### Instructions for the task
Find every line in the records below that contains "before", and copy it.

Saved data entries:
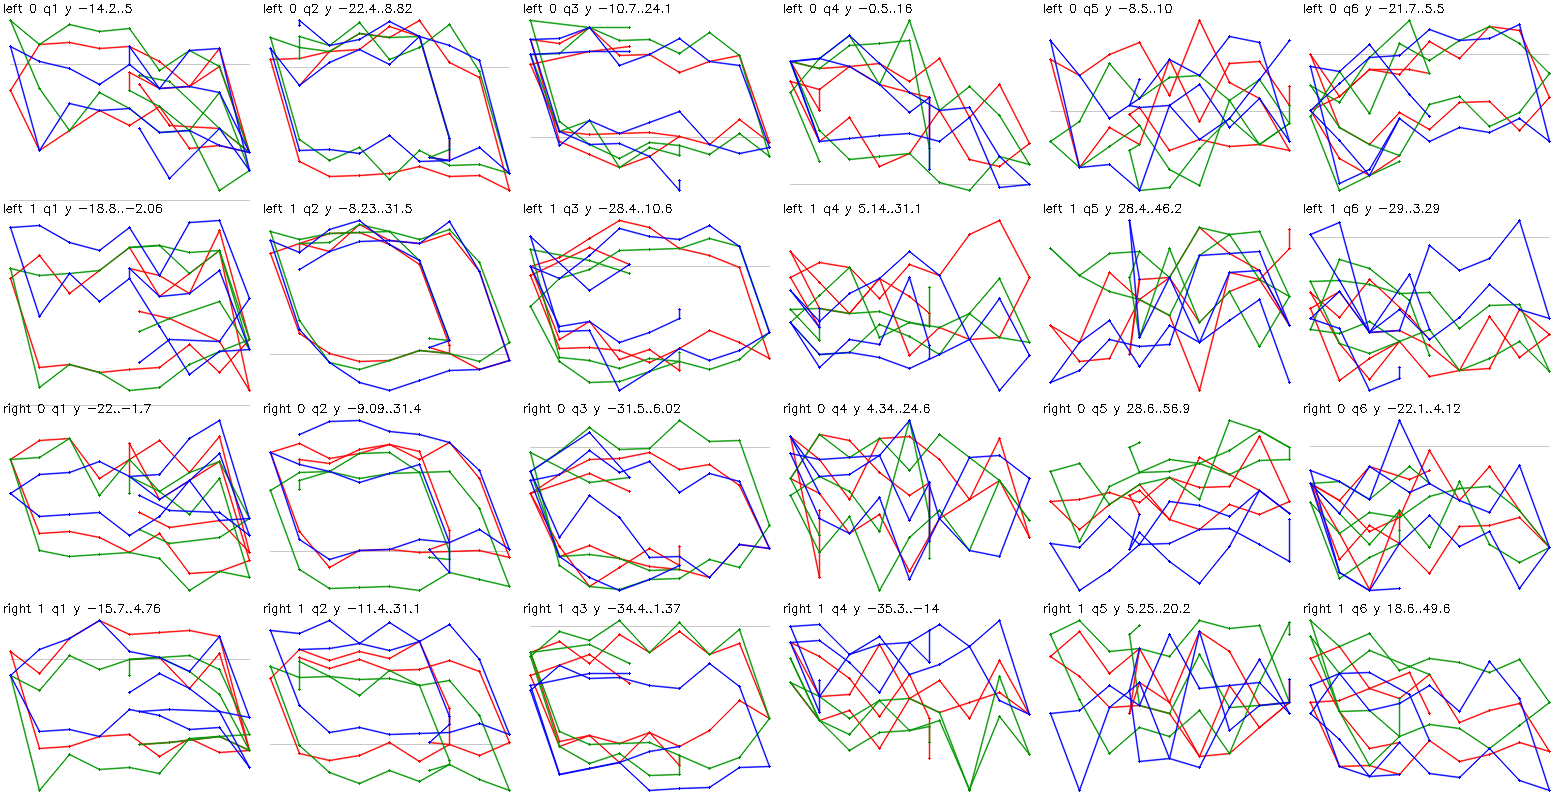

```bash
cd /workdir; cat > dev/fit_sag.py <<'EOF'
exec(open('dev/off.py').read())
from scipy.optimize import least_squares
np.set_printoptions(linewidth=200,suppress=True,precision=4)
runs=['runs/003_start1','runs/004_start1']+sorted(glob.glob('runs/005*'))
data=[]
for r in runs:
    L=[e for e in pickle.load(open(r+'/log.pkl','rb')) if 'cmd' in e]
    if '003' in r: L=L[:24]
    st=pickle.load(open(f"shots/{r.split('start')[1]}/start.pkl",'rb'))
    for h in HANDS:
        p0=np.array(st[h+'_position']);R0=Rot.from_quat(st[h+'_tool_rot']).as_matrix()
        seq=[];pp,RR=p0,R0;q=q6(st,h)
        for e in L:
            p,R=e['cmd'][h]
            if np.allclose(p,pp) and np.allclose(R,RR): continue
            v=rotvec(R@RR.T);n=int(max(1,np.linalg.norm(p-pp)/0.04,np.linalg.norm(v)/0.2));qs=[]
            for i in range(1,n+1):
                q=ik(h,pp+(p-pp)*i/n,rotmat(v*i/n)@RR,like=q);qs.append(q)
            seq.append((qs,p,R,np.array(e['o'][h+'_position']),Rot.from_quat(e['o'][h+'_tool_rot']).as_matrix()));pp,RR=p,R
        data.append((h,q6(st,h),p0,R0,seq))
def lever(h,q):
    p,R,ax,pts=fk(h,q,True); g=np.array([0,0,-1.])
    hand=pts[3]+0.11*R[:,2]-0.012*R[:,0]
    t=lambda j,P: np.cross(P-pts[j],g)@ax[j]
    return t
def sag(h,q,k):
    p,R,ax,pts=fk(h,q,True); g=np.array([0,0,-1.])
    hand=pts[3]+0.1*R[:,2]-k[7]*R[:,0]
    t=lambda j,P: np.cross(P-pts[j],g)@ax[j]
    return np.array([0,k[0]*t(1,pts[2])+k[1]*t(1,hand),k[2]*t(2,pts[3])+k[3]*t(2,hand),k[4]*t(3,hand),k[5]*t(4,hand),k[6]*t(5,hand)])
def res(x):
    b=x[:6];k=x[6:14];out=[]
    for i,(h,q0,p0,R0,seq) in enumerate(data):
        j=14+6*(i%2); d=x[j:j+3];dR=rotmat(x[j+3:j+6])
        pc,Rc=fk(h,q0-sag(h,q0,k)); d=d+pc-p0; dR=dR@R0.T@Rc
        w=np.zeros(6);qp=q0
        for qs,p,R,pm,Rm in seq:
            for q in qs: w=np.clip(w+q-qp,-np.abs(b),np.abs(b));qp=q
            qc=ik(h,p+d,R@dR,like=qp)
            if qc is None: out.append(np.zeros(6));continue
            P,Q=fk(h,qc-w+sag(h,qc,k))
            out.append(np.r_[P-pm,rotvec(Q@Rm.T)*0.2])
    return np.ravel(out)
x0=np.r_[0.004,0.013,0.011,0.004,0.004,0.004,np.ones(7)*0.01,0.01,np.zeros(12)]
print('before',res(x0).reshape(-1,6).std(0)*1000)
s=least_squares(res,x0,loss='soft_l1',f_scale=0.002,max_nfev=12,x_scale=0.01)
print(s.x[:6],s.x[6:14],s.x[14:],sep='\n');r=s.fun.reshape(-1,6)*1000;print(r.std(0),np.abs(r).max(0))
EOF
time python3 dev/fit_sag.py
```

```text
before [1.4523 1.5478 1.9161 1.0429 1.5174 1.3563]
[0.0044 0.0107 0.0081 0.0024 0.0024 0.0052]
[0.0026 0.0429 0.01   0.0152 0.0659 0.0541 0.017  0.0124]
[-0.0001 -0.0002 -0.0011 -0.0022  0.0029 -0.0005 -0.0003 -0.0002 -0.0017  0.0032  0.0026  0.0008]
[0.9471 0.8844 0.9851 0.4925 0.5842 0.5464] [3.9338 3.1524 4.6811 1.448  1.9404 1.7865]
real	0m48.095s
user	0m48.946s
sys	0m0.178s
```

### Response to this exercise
print('before',res(x0).reshape(-1,6).std(0)*1000)
before [1.4523 1.5478 1.9161 1.0429 1.5174 1.3563]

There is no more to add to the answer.